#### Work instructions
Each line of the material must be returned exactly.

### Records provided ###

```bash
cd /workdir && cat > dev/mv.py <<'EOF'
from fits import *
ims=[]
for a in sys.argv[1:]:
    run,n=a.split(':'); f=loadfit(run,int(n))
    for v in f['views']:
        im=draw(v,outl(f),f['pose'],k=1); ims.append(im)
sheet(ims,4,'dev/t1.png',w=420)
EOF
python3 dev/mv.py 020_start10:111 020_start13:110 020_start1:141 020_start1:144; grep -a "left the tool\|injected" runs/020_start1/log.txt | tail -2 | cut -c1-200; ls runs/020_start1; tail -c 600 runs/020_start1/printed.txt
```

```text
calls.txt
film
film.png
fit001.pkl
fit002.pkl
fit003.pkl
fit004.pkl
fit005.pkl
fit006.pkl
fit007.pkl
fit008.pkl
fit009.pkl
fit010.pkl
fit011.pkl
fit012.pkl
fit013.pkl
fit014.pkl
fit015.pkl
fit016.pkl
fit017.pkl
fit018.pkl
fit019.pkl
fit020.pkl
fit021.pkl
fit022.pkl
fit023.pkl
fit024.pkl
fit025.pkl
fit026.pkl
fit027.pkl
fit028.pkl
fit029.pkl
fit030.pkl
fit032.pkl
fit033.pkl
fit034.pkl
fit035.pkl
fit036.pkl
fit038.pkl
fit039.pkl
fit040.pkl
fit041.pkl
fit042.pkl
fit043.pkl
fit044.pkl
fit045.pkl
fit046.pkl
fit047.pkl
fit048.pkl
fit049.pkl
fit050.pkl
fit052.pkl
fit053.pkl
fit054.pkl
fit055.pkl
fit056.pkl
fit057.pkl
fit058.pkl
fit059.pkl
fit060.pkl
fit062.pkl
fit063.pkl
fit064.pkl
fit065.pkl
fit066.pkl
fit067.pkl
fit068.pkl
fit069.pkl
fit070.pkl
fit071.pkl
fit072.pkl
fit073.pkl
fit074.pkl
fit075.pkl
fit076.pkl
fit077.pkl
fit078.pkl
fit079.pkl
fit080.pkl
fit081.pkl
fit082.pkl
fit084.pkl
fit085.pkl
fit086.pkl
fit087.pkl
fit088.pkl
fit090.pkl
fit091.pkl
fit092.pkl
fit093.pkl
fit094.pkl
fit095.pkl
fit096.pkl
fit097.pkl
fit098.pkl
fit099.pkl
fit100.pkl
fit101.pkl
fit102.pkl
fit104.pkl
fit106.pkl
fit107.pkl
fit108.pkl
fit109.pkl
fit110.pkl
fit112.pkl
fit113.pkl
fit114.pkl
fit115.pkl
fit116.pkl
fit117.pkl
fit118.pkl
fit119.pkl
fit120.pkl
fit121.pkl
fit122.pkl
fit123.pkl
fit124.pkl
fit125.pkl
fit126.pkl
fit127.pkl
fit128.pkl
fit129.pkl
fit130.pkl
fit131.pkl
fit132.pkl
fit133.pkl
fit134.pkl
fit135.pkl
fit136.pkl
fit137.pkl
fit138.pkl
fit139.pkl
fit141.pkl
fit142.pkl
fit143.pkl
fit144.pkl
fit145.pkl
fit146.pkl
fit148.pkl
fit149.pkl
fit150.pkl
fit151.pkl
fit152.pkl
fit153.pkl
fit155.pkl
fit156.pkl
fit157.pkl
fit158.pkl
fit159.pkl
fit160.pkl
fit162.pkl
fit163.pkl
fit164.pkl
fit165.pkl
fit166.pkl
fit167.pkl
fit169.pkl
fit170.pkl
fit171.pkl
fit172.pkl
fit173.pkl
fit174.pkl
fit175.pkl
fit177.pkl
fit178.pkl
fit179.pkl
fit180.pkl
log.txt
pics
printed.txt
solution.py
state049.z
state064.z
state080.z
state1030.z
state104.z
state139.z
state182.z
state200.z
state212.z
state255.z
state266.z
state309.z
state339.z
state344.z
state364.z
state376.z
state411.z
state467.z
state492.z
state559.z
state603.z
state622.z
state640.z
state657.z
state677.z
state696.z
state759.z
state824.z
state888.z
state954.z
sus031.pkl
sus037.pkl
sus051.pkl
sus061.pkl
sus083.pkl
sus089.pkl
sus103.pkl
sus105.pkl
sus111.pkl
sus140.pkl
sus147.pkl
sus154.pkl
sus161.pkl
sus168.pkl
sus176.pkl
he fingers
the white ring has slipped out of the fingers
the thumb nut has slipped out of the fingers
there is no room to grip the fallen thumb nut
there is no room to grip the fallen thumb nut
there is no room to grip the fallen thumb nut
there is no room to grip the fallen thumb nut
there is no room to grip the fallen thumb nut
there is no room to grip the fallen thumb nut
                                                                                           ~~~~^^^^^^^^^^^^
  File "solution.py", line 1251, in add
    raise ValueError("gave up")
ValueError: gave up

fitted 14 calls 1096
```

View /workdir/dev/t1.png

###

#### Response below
```bash
cd /workdir && cat > dev/mv.py <<'EOF'
from fits import *
ims=[]
for a in sys.argv[1:]:
    run,n=a.split(':'); f=loadfit(run,int(n))
    for v in f['views']:
        im=draw(v,outl(f),f['pose'],k=1); ims.append(im)
sheet(ims,4,'dev/t1.png',w=420)
EOF
python3 dev/mv.py 020_start10:111 020_start13:110 020_start1:141 020_start1:144; grep -a "left the tool\|injected" runs/020_start1/log.txt | tail -2 | cut -c1-200; ls runs/020_start1; tail -c 600 runs/020_start1/printed.txt
```

```text
calls.txt
film
film.png
fit001.pkl
fit002.pkl
fit003.pkl
fit004.pkl
fit005.pkl
fit006.pkl
fit007.pkl
fit008.pkl
fit009.pkl
fit010.pkl
fit011.pkl
fit012.pkl
fit013.pkl
fit014.pkl
fit015.pkl
fit016.pkl
fit017.pkl
fit018.pkl
fit019.pkl
fit020.pkl
fit021.pkl
fit022.pkl
fit023.pkl
fit024.pkl
fit025.pkl
fit026.pkl
fit027.pkl
fit028.pkl
fit029.pkl
fit030.pkl
fit032.pkl
fit033.pkl
fit034.pkl
fit035.pkl
fit036.pkl
fit038.pkl
fit039.pkl
fit040.pkl
fit041.pkl
fit042.pkl
fit043.pkl
fit044.pkl
fit045.pkl
fit046.pkl
fit047.pkl
fit048.pkl
fit049.pkl
fit050.pkl
fit052.pkl
fit053.pkl
fit054.pkl
fit055.pkl
fit056.pkl
fit057.pkl
fit058.pkl
fit059.pkl
fit060.pkl
fit062.pkl
fit063.pkl
fit064.pkl
fit065.pkl
fit066.pkl
fit067.pkl
fit068.pkl
fit069.pkl
fit070.pkl
fit071.pkl
fit072.pkl
fit073.pkl
fit074.pkl
fit075.pkl
fit076.pkl
fit077.pkl
fit078.pkl
fit079.pkl
fit080.pkl
fit081.pkl
fit082.pkl
fit084.pkl
fit085.pkl
fit086.pkl
fit087.pkl
fit088.pkl
fit090.pkl
fit091.pkl
fit092.pkl
fit093.pkl
fit094.pkl
fit095.pkl
fit096.pkl
fit097.pkl
fit098.pkl
fit099.pkl
fit100.pkl
fit101.pkl
fit102.pkl
fit104.pkl
fit106.pkl
fit107.pkl
fit108.pkl
fit109.pkl
fit110.pkl
fit112.pkl
fit113.pkl
fit114.pkl
fit115.pkl
fit116.pkl
fit117.pkl
fit118.pkl
fit119.pkl
fit120.pkl
fit121.pkl
fit122.pkl
fit123.pkl
fit124.pkl
fit125.pkl
fit126.pkl
fit127.pkl
fit128.pkl
fit129.pkl
fit130.pkl
fit131.pkl
fit132.pkl
fit133.pkl
fit134.pkl
fit135.pkl
fit136.pkl
fit137.pkl
fit138.pkl
fit139.pkl
fit141.pkl
fit142.pkl
fit143.pkl
fit144.pkl
fit145.pkl
fit146.pkl
fit148.pkl
fit149.pkl
fit150.pkl
fit151.pkl
fit152.pkl
fit153.pkl
fit155.pkl
fit156.pkl
fit157.pkl
fit158.pkl
fit159.pkl
fit160.pkl
fit162.pkl
fit163.pkl
fit164.pkl
fit165.pkl
fit166.pkl
fit167.pkl
fit169.pkl
fit170.pkl
fit171.pkl
fit172.pkl
fit173.pkl
fit174.pkl
fit175.pkl
fit177.pkl
fit178.pkl
fit179.pkl
fit180.pkl
log.txt
pics
printed.txt
solution.py
state049.z
state064.z
state080.z
state1030.z
state104.z
state139.z
state182.z
state200.z
state212.z
state255.z
state266.z
state309.z
state339.z
state344.z
state364.z
state376.z
state411.z
state467.z
state492.z
state559.z
state603.z
state622.z
state640.z
state657.z
state677.z
state696.z
state759.z
state824.z
state888.z
state954.z
sus031.pkl
sus037.pkl
sus051.pkl
sus061.pkl
sus083.pkl
sus089.pkl
sus103.pkl
sus105.pkl
sus111.pkl
sus140.pkl
sus147.pkl
sus154.pkl
sus161.pkl
sus168.pkl
sus176.pkl
he fingers
the white ring has slipped out of the fingers
the thumb nut has slipped out of the fingers
there is no room to grip the fallen thumb nut
there is no room to grip the fallen thumb nut
there is no room to grip the fallen thumb nut
there is no room to grip the fallen thumb nut
there is no room to grip the fallen thumb nut
there is no room to grip the fallen thumb nut
                                                                                           ~~~~^^^^^^^^^^^^
  File "solution.py", line 1251, in add
    raise ValueError("gave up")
ValueError: gave up

fitted 14 calls 1096
```

View /workdir/dev/t1.png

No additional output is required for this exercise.